Within that sector, no one knows that reality better than workers in the mortgage industry like Donna Rogers, Melanie Richards, and Kristi Rowe. They've spent more than 20 years each in this field of work. 

Credit: KGW
Donna Rogers, Melanie Richards, and Kristi Rowe

"Everybody saying inflation's getting better and and it is, but it's not for our industry," explained Richards. "Our industry is, for the most, part based on interest rates, and as you know, last year interest rates literally doubled from 3, 3-and-a-half, to over 7%. And with that, people not wanting to borrow because they can't afford it, especially first time homebuyers."

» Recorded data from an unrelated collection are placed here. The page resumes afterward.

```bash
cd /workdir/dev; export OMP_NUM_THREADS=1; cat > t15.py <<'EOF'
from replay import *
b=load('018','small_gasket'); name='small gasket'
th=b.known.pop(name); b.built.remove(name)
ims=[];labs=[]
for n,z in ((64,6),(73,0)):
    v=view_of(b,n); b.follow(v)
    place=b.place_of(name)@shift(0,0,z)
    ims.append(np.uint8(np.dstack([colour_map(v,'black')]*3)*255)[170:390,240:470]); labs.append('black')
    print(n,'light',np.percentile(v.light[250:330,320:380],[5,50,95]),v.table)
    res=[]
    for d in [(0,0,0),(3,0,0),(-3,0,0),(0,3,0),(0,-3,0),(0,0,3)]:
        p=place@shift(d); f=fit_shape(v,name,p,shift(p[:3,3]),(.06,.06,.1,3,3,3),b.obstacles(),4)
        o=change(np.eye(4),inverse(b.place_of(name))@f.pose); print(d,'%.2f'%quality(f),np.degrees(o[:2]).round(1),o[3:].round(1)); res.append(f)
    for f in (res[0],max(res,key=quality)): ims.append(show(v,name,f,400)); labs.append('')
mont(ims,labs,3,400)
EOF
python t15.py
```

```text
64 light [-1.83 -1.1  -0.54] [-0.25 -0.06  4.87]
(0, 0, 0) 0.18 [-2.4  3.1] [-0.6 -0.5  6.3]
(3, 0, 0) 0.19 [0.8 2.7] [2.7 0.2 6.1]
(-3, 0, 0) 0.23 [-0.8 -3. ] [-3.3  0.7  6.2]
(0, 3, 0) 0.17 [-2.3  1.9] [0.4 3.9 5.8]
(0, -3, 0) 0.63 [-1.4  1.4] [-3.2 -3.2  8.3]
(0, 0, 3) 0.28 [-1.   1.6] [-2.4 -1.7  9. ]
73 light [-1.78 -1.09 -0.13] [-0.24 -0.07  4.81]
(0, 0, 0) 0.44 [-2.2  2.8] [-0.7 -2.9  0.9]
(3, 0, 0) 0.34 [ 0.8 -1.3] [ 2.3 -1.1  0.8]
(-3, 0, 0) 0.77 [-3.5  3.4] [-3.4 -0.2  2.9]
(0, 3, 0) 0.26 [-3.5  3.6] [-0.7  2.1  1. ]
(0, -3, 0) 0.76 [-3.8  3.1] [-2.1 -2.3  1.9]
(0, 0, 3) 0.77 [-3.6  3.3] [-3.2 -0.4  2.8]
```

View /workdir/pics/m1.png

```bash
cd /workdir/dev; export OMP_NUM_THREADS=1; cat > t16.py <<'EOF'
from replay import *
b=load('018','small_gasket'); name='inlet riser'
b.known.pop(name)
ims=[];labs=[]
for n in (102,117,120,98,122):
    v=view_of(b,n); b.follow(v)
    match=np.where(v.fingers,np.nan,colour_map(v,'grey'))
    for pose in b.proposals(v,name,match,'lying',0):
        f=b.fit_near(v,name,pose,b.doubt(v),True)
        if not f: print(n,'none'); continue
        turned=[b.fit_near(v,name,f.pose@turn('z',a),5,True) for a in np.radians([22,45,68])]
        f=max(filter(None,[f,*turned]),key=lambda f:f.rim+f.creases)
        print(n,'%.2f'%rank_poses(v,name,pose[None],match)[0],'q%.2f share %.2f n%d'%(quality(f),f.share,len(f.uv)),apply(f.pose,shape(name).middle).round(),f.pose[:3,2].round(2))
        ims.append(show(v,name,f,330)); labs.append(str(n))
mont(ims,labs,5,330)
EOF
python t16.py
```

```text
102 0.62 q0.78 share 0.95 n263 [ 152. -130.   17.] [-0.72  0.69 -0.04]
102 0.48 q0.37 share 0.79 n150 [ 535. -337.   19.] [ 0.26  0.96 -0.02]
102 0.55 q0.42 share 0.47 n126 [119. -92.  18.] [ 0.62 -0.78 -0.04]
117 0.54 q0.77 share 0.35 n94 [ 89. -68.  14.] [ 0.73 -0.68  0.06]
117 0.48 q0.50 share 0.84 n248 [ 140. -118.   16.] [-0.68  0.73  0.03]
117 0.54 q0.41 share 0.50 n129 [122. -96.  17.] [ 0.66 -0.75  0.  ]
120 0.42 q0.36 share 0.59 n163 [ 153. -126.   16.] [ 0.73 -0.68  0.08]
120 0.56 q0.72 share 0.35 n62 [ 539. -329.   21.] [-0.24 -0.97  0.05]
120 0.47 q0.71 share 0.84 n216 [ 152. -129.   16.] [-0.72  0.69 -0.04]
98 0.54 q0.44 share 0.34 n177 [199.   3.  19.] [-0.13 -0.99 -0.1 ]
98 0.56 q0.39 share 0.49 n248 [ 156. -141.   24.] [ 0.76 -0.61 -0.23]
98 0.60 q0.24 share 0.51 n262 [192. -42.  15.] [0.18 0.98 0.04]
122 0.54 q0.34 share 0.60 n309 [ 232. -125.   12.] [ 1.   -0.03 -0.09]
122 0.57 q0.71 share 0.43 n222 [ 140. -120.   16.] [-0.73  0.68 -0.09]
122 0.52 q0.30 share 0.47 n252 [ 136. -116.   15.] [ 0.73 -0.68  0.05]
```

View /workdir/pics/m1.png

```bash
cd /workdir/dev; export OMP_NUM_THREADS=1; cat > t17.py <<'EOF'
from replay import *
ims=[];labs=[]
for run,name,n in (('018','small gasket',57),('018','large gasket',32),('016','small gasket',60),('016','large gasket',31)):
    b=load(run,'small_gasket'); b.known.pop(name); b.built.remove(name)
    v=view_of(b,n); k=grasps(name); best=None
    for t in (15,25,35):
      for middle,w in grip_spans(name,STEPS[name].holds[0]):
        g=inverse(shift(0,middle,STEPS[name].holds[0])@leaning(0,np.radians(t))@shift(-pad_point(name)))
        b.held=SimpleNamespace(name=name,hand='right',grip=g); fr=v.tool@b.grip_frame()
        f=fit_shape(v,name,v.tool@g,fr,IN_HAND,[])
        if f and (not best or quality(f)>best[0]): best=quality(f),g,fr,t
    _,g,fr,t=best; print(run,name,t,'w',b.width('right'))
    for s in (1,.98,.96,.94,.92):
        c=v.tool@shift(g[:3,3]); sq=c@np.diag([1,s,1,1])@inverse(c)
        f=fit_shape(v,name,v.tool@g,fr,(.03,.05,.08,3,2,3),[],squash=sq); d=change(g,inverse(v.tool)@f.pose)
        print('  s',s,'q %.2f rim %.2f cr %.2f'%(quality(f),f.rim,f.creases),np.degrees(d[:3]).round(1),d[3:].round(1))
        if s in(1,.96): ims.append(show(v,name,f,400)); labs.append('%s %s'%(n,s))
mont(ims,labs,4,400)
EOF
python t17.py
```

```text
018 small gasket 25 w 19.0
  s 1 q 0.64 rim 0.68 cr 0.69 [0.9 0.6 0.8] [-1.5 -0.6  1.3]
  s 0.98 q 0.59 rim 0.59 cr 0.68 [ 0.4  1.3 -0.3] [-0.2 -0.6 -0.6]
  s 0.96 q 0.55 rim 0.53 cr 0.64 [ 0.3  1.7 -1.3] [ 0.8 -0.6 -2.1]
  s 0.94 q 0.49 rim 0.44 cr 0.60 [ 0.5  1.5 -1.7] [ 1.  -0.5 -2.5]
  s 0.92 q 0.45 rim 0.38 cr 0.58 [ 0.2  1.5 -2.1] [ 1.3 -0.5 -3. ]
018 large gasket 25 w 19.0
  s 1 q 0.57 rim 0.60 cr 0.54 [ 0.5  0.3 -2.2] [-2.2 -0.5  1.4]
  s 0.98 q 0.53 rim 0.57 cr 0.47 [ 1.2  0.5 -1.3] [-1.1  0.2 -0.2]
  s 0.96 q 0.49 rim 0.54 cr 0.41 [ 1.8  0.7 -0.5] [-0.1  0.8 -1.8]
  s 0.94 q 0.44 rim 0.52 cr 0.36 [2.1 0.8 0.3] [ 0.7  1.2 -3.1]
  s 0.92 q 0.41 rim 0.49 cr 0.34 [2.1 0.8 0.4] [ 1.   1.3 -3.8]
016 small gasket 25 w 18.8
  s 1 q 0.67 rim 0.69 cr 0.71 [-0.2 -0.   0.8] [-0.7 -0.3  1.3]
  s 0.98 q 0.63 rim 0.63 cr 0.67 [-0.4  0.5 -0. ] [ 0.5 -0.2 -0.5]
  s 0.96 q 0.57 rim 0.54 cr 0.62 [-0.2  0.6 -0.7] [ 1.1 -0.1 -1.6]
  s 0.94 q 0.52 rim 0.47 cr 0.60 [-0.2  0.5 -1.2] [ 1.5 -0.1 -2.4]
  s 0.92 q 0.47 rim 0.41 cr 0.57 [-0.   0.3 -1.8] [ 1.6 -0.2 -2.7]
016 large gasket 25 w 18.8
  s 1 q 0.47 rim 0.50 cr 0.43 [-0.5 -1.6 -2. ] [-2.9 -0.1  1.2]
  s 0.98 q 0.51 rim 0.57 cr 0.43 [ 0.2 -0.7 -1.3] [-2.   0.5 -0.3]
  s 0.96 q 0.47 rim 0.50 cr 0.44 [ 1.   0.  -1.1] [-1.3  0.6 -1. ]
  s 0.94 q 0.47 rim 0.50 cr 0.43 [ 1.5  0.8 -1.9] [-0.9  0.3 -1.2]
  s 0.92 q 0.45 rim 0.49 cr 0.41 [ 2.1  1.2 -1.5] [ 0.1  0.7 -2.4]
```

Rogers and Rowe were senior loan closers, and Richards was an underwriter. They've been out of work since last summer. 

"Even though things were slow, you're never really prepared until you get that call," Rogers said. 

Despite their ongoing efforts to find work in this and other industries, they've hit numerous road blocks. 

"Any mortgage jobs that are out there, there's 25 to 3,000 people applying for these jobs, and you know, I used Indeed a lot and it will show how many applicants, and that's nationwide," Rowe said. 

They're concerned that their unemployment benefits will soon run out in a couple of months. Unemployment insurance benefits typically last for up to 26 weeks. 

"It's scary knowing that we won't be getting any type of supplements."